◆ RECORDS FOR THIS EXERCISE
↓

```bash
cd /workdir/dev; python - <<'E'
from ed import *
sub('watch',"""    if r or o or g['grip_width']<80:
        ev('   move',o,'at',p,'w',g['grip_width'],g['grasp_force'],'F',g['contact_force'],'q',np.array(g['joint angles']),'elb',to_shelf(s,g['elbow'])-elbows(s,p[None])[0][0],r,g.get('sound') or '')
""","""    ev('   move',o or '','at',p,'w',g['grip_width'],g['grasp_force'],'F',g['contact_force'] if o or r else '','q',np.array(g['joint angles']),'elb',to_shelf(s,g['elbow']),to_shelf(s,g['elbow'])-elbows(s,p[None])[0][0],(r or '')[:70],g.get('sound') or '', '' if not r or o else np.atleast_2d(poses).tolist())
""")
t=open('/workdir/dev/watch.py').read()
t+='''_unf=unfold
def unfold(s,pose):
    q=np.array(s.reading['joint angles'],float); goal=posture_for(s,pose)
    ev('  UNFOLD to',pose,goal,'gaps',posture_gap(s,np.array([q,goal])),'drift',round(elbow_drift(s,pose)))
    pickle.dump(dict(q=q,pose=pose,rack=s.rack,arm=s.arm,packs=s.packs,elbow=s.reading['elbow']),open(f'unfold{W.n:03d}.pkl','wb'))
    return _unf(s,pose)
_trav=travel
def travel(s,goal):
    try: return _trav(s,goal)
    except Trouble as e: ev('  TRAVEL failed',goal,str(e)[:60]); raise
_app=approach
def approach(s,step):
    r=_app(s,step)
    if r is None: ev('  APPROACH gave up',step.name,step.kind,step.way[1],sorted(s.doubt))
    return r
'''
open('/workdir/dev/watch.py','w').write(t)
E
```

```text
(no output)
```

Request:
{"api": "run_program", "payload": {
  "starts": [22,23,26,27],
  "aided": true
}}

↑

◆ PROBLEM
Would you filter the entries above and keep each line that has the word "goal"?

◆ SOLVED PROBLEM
    q=np.array(s.reading['joint angles'],float); goal=posture_for(s,pose)
    ev('  UNFOLD to',pose,goal,'gaps',posture_gap(s,np.array([q,goal])),'drift',round(elbow_drift(s,pose)))
def travel(s,goal):
    try: return _trav(s,goal)
    except Trouble as e: ev('  TRAVEL failed',goal,str(e)[:60]); raise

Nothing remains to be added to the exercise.